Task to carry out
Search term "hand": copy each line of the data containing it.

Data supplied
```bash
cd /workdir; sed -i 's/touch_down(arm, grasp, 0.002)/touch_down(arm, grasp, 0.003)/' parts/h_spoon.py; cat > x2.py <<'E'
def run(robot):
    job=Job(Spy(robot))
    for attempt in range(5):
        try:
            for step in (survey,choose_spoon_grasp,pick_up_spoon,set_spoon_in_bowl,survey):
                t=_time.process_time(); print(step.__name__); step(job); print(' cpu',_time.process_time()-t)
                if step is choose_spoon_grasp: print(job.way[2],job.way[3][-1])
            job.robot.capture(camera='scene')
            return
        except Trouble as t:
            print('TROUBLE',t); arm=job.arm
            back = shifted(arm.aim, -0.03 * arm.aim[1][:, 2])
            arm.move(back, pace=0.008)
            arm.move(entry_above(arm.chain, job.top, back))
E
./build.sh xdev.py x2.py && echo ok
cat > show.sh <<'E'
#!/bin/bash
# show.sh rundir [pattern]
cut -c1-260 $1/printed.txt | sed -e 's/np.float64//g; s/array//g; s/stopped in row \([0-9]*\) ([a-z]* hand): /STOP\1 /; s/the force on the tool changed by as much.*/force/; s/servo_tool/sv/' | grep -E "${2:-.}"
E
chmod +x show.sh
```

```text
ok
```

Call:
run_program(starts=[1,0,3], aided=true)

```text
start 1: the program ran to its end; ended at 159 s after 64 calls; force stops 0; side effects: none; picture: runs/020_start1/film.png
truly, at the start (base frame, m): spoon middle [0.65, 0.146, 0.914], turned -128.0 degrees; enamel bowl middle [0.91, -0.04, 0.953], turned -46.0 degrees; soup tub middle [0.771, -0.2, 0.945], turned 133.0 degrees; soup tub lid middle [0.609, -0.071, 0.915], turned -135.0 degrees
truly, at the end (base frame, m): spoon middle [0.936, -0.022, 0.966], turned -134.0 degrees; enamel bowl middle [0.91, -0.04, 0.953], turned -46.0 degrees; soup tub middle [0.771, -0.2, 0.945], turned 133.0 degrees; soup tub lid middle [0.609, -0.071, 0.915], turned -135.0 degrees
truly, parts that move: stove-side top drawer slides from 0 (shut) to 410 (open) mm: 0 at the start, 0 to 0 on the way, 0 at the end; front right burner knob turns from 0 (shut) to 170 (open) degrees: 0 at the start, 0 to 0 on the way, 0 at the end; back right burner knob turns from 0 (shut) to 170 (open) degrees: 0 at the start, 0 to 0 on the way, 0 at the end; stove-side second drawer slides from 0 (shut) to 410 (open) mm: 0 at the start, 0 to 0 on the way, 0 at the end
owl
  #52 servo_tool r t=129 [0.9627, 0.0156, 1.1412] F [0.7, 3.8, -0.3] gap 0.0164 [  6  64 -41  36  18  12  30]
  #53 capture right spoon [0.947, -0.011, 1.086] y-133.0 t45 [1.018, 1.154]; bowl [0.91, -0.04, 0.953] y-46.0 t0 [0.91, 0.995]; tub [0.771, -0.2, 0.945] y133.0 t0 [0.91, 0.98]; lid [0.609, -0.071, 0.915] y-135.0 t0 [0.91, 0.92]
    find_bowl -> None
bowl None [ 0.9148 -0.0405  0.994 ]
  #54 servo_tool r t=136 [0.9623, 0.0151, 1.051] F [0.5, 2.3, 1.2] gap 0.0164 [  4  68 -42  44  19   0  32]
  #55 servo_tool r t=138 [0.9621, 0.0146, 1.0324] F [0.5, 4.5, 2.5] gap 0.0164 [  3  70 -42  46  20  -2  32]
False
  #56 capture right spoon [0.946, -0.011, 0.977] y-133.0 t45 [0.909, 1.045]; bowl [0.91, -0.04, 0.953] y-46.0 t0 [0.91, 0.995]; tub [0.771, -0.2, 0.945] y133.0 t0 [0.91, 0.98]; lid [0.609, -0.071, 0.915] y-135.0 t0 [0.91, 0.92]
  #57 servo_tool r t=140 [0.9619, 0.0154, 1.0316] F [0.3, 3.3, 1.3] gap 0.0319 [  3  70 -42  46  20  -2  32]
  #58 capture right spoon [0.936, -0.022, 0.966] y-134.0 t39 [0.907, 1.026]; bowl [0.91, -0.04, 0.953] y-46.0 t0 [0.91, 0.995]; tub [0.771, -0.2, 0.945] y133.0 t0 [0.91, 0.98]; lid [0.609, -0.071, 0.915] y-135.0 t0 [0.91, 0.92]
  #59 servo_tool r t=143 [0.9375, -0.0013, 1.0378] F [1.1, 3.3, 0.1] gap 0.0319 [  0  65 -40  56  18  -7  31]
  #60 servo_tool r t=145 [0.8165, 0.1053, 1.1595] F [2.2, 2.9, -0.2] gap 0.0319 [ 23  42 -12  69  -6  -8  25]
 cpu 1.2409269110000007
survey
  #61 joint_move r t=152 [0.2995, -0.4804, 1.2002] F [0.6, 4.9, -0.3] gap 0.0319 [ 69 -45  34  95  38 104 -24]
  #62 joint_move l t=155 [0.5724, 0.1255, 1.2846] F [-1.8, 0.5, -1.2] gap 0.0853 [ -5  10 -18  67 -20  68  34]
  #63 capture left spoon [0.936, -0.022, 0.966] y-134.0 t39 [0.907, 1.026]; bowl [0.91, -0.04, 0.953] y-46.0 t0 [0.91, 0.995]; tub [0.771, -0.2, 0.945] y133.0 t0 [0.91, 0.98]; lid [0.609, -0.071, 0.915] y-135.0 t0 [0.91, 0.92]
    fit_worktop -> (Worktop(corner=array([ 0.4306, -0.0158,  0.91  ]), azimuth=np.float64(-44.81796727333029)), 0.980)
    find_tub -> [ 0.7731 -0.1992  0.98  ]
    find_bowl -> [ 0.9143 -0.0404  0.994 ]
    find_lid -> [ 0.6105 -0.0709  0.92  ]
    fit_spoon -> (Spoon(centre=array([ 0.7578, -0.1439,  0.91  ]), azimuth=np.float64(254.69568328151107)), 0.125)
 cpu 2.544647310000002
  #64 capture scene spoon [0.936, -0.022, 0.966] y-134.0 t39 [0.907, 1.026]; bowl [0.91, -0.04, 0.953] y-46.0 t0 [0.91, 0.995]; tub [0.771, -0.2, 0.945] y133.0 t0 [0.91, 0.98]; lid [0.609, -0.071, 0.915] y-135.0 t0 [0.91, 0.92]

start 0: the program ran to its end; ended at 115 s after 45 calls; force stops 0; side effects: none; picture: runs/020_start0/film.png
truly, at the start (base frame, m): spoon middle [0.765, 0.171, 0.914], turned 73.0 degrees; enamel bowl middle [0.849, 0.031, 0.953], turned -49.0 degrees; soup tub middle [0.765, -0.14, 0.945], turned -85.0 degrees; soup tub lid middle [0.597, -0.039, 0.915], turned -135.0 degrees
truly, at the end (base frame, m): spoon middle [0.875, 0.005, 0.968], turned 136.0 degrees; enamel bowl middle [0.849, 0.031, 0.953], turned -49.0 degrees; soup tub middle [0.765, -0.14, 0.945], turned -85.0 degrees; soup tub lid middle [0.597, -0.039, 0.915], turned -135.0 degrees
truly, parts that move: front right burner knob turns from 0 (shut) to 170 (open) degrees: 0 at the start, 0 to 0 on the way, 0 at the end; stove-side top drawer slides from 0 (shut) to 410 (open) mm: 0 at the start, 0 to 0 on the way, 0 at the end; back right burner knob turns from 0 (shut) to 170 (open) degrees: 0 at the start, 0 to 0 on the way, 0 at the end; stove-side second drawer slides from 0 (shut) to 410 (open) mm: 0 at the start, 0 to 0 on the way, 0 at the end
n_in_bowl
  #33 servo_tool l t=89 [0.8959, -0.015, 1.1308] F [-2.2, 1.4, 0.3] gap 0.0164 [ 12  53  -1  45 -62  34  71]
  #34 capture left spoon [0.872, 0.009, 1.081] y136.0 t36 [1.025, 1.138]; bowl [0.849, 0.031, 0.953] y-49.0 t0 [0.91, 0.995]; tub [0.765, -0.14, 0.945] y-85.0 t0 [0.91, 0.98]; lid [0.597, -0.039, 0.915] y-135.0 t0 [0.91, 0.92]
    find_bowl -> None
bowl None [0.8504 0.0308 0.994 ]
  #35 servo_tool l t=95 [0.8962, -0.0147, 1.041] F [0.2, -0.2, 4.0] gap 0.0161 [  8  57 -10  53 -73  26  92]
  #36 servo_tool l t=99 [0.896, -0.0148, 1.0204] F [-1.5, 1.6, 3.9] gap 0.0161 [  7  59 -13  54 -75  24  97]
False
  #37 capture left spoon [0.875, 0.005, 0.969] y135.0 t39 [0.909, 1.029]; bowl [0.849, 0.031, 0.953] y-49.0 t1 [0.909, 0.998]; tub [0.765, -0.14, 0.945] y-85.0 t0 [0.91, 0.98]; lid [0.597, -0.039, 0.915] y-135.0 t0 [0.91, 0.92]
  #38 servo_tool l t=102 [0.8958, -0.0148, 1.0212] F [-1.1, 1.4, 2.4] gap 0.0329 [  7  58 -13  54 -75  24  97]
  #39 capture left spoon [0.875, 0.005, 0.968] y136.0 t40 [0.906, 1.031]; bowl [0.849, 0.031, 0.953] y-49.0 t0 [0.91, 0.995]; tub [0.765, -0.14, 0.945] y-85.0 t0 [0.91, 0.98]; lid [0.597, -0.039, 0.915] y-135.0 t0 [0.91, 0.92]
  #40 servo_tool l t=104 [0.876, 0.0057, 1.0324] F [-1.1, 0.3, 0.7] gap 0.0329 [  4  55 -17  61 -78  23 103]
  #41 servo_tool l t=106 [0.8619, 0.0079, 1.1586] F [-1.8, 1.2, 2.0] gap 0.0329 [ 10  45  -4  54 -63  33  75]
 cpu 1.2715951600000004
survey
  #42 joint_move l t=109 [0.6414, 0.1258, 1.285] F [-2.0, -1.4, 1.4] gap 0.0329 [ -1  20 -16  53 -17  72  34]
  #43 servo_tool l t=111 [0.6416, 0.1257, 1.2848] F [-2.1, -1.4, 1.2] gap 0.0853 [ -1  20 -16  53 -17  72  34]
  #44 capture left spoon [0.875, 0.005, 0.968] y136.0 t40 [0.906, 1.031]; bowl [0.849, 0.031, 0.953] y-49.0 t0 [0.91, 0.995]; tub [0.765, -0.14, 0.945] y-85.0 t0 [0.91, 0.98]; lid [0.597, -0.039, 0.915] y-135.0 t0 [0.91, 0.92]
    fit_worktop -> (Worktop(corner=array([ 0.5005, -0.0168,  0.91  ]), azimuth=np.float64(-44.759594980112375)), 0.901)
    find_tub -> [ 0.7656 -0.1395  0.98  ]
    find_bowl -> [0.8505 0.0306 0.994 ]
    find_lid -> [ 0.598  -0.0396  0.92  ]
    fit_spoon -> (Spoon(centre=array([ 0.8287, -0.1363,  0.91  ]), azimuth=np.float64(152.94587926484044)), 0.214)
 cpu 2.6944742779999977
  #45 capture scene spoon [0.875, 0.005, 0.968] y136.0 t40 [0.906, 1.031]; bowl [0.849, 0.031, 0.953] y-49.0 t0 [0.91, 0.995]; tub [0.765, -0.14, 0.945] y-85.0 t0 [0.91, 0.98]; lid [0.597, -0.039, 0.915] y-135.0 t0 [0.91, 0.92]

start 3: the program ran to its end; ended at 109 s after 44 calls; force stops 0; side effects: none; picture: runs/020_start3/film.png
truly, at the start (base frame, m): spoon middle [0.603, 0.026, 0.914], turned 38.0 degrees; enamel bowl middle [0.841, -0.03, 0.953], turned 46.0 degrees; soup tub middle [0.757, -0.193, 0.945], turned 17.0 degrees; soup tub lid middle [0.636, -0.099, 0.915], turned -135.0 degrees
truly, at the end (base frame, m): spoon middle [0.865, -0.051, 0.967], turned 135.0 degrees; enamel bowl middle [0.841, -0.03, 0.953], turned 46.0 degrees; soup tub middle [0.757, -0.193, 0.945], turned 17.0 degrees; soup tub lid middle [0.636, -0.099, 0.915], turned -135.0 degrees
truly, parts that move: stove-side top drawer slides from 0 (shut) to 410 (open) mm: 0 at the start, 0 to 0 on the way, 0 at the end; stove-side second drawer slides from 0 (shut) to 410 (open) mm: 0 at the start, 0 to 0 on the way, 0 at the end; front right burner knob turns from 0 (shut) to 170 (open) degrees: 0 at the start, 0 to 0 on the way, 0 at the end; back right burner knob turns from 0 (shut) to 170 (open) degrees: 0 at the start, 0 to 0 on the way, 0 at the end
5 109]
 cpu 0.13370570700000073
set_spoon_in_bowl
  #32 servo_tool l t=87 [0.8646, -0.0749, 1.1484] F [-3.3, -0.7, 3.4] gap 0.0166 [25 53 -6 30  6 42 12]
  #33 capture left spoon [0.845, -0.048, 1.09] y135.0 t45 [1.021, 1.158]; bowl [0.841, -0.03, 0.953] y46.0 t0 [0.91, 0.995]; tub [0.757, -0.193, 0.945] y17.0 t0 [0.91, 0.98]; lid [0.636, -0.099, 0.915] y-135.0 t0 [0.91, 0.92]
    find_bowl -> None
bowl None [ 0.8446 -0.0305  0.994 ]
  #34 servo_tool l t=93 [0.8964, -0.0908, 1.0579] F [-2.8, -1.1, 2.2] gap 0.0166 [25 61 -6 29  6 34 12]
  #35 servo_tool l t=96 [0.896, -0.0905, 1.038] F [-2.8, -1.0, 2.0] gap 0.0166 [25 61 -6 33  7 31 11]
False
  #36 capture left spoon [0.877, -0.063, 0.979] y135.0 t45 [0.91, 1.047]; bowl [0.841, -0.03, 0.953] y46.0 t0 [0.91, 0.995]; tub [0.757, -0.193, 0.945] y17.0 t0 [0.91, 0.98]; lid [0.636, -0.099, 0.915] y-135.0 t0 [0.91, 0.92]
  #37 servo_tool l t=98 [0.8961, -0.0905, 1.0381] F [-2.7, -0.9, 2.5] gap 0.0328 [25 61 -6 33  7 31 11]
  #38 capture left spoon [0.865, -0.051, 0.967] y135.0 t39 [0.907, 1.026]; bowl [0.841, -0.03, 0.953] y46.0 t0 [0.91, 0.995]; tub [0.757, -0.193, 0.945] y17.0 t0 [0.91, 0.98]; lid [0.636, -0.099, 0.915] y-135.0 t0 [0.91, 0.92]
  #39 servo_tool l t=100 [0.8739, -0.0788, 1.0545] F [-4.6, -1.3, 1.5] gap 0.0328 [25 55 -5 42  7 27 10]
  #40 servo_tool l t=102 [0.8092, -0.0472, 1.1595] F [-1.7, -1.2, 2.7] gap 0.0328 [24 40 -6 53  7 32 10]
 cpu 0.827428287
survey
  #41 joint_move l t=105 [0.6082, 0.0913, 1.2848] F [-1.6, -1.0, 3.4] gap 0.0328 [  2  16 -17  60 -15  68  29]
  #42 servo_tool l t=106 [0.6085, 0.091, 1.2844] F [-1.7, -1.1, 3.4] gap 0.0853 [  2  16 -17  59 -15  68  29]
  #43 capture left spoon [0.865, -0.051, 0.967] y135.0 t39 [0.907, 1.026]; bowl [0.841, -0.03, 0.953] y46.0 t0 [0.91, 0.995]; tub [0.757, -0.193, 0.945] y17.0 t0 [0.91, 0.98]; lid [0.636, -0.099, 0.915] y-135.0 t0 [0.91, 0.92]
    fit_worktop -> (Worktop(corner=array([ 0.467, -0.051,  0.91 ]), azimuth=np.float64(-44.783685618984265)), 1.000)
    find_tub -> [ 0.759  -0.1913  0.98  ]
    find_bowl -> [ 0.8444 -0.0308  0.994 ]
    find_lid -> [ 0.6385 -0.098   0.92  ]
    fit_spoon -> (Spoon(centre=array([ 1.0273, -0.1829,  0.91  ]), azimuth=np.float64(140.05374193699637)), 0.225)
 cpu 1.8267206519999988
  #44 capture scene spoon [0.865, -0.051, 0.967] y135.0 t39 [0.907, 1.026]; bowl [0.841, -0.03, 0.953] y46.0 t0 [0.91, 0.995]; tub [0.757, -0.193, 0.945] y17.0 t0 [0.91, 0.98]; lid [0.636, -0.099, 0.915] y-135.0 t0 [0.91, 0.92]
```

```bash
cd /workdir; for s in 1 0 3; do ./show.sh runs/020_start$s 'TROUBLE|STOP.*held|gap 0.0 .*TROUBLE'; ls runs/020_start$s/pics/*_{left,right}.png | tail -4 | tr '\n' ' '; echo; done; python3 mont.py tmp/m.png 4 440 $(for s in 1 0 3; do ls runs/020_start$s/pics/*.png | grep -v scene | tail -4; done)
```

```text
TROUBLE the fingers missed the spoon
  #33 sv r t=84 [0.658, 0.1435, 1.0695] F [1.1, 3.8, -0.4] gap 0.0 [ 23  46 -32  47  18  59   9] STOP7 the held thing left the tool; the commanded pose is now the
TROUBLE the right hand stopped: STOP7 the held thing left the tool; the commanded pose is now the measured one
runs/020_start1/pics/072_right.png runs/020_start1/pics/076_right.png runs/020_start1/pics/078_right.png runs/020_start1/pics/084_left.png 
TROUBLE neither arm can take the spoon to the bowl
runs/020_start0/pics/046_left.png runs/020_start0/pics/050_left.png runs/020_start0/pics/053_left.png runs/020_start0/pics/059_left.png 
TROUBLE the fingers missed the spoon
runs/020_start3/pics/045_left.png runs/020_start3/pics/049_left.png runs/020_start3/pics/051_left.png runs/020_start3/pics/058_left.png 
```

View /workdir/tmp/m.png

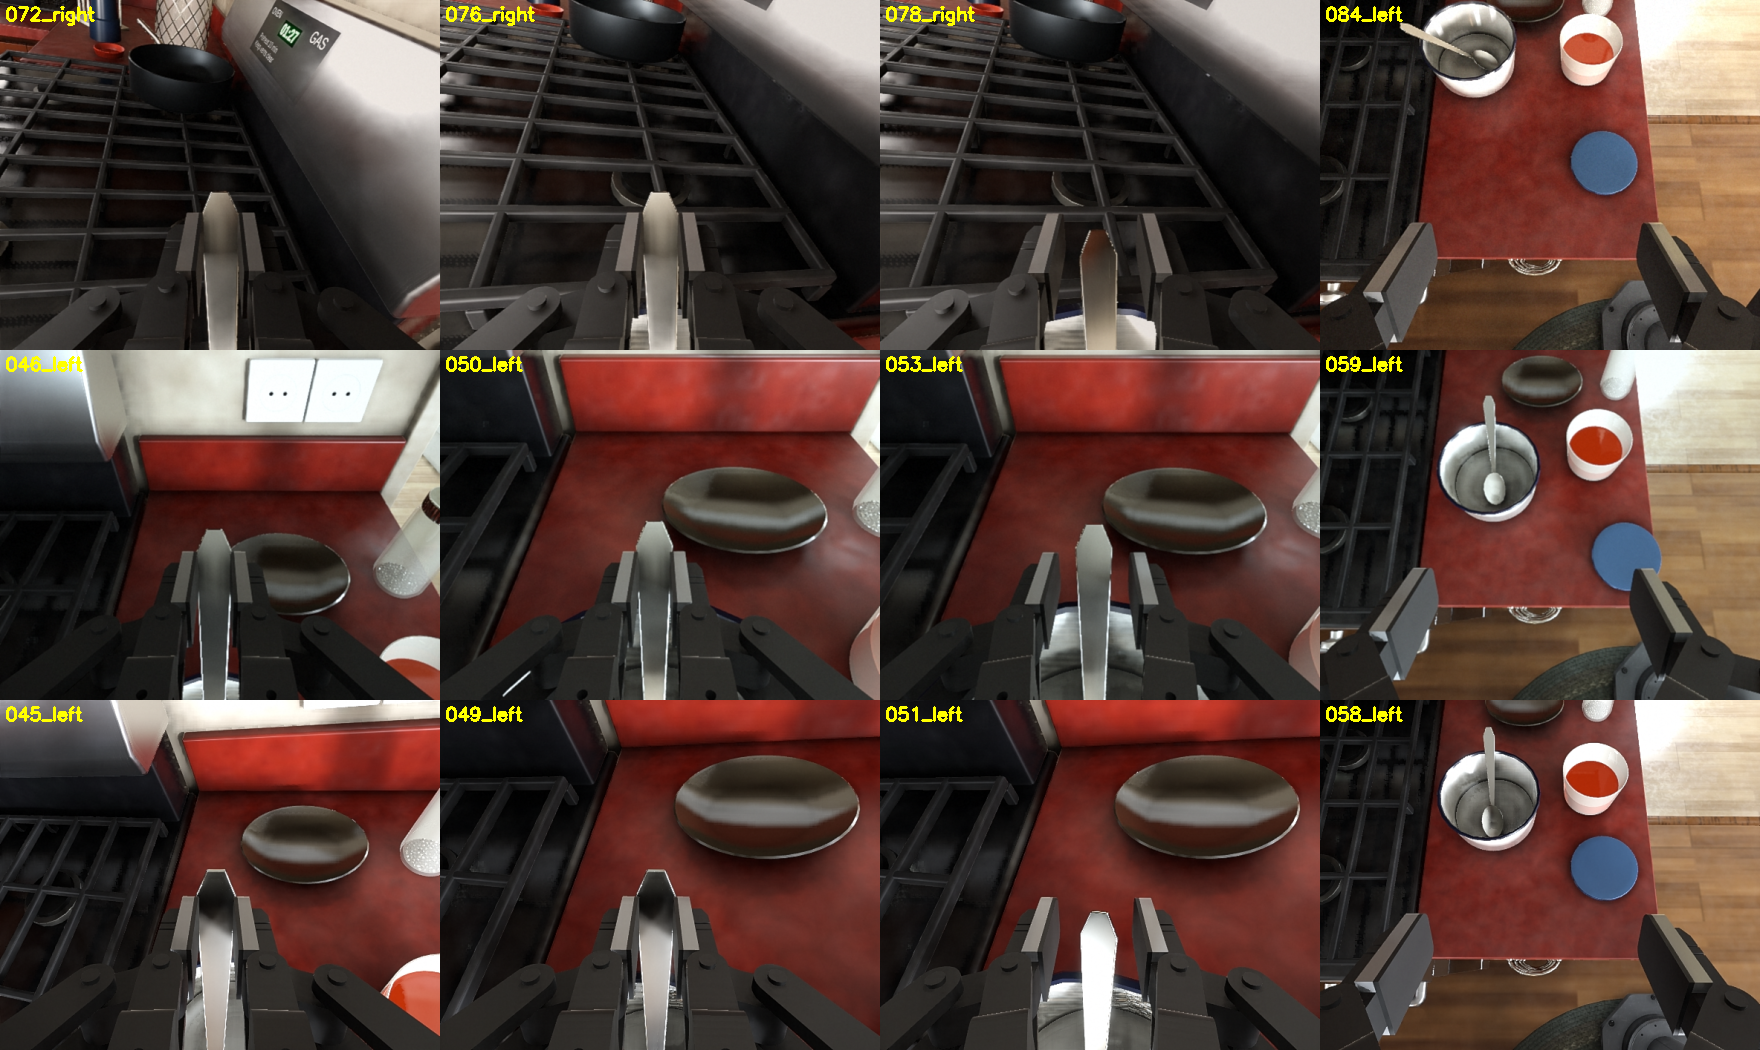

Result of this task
cut -c1-260 $1/printed.txt | sed -e 's/np.float64//g; s/array//g; s/stopped in row \([0-9]*\) ([a-z]* hand): /STOP\1 /; s/the force on the tool changed by as much.*/force/; s/servo_tool/sv/' | grep -E "${2:-.}"
TROUBLE the right hand stopped: STOP7 the held thing left the tool; the commanded pose is now the measured one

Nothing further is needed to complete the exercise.